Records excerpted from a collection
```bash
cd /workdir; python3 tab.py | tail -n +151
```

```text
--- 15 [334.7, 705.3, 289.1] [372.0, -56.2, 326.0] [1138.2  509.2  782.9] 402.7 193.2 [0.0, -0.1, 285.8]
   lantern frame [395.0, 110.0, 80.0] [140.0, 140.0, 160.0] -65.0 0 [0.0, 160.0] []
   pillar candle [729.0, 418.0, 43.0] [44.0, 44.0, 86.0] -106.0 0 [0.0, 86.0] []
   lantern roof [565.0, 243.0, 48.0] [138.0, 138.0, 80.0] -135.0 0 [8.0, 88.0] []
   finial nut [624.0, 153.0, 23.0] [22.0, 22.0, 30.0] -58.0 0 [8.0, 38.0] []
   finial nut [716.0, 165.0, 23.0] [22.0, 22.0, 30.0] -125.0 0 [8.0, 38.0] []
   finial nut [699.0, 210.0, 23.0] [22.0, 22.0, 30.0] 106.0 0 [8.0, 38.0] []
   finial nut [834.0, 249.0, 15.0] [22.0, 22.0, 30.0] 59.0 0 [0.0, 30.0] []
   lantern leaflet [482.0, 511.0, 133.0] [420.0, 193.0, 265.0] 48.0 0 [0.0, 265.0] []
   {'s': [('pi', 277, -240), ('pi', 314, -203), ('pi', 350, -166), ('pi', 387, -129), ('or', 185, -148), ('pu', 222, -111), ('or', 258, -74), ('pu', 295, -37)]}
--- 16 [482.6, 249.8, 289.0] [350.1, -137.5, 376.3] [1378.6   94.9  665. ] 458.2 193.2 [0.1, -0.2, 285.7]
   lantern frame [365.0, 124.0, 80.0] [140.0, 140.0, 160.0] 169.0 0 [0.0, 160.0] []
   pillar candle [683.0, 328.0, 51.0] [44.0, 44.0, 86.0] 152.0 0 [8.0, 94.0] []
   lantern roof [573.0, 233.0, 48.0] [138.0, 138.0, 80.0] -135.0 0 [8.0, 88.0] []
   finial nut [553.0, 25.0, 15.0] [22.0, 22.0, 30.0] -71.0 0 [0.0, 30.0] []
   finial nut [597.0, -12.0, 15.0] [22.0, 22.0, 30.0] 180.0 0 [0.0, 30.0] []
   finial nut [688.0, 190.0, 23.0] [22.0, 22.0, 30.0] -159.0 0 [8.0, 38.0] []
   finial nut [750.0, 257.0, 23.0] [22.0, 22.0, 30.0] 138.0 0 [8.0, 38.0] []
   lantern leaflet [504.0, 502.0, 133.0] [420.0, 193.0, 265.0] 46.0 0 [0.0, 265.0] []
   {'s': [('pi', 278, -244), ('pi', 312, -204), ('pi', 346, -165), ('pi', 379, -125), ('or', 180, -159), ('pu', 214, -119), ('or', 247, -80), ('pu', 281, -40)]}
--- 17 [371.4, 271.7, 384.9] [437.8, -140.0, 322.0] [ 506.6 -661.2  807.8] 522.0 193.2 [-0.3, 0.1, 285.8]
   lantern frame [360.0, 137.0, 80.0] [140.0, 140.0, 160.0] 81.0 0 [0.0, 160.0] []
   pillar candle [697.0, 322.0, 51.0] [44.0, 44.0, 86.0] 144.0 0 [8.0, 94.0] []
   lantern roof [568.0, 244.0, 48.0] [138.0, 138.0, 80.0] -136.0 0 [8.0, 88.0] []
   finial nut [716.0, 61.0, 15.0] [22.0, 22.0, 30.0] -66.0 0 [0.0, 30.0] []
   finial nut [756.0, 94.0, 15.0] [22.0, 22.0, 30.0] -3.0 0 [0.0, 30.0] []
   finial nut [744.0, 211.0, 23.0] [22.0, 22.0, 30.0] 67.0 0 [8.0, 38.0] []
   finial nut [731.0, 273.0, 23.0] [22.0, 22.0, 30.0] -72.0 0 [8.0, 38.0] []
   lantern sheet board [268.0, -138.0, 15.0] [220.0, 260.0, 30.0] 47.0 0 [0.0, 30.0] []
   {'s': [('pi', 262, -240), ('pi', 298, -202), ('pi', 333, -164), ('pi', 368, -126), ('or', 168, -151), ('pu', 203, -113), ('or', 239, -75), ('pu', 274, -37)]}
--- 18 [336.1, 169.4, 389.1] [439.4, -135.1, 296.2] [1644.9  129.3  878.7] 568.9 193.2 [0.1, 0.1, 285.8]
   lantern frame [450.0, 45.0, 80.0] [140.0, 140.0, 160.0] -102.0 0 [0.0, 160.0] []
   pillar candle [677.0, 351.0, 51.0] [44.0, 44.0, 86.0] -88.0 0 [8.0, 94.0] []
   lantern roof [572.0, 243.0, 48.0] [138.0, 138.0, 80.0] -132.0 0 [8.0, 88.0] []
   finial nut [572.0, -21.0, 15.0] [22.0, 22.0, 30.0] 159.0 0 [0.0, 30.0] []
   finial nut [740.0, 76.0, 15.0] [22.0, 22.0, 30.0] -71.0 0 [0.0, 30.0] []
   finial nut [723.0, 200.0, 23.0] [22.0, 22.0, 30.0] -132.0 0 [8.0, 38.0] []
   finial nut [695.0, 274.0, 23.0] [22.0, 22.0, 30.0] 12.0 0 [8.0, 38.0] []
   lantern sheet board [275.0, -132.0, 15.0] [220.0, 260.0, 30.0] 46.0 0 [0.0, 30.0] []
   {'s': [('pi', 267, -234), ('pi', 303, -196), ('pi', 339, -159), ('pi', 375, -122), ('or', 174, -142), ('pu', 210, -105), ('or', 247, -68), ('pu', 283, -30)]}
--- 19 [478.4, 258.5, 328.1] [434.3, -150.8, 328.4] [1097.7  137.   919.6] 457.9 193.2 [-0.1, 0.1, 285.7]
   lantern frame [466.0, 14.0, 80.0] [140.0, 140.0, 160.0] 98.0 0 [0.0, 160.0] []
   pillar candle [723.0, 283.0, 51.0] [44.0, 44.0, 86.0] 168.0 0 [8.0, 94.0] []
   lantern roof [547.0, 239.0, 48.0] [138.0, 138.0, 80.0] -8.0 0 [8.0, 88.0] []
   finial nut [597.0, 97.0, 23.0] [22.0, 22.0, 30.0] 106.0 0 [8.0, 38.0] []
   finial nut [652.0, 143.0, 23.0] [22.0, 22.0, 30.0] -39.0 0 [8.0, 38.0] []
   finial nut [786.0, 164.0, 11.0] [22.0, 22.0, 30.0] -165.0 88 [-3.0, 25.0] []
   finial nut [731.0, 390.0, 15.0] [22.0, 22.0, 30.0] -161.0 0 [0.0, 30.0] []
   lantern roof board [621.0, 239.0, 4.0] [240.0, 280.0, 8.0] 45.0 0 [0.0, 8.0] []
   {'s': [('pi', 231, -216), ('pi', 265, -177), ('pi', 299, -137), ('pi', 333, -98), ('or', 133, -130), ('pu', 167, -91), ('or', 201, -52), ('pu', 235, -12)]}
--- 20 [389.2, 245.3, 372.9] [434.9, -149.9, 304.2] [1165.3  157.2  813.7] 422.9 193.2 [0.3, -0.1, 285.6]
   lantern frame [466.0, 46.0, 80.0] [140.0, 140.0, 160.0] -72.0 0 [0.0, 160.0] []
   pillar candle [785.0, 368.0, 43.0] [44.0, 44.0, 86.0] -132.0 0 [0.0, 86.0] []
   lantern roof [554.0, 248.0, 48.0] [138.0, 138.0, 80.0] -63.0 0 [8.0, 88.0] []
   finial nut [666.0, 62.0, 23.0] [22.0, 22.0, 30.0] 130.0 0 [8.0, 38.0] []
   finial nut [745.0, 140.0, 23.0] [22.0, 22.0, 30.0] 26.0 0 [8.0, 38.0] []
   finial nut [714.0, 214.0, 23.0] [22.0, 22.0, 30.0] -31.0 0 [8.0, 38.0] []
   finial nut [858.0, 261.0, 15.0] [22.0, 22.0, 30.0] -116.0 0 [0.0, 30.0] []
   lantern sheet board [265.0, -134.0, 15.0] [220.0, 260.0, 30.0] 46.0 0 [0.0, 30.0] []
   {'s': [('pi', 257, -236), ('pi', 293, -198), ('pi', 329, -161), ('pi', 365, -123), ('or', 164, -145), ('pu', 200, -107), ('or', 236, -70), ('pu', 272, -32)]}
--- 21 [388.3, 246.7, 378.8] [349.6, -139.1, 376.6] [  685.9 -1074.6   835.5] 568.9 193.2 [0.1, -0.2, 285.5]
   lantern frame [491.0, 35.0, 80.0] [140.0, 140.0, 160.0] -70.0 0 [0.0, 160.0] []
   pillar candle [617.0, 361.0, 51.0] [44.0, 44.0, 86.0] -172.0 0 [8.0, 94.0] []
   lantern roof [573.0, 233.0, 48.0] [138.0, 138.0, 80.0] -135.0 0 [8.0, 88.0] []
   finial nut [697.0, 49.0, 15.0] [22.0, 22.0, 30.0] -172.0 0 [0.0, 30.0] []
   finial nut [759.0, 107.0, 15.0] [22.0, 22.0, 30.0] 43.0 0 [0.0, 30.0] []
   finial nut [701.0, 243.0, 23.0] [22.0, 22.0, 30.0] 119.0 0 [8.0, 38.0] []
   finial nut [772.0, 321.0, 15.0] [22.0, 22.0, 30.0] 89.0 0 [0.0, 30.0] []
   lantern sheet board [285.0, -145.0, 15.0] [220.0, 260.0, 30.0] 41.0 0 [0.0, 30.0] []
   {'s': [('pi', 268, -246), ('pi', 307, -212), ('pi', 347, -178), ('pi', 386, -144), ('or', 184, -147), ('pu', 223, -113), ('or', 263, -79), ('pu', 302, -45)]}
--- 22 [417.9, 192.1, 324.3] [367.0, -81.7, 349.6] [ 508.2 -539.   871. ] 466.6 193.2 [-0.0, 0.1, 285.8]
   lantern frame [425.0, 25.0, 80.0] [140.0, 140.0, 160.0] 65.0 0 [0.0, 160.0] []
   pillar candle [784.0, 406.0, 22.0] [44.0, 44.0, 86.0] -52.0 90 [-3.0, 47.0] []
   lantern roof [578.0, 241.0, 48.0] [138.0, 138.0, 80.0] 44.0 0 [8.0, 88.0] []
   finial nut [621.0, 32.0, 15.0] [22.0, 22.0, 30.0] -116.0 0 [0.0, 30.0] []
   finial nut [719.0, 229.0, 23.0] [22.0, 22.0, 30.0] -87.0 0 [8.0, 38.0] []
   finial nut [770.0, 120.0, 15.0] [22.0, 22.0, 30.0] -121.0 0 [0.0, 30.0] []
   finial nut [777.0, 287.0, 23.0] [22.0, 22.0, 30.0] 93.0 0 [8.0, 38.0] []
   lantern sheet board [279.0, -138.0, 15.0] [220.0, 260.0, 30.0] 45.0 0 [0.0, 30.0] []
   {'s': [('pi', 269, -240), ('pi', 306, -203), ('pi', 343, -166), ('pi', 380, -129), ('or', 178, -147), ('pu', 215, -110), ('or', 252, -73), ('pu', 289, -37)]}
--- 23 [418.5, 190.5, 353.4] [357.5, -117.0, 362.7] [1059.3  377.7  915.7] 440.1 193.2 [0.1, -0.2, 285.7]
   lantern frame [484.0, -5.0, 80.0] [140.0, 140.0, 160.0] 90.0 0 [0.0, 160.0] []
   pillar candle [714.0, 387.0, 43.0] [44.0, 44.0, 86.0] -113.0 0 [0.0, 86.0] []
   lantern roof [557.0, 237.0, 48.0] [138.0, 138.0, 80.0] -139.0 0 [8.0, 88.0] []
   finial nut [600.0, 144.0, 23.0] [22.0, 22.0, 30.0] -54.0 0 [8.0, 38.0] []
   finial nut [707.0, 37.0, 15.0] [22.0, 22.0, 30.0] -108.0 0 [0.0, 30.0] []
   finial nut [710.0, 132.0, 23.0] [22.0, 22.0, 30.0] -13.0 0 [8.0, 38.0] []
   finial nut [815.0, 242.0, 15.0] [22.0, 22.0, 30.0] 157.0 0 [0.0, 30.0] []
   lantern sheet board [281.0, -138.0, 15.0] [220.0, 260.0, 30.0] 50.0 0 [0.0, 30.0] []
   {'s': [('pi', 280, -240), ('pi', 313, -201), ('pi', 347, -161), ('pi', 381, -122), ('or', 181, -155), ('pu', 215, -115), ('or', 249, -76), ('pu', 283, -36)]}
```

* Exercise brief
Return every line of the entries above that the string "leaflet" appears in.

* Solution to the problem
   lantern leaflet [482.0, 511.0, 133.0] [420.0, 193.0, 265.0] 48.0 0 [0.0, 265.0] []
   lantern leaflet [504.0, 502.0, 133.0] [420.0, 193.0, 265.0] 46.0 0 [0.0, 265.0] []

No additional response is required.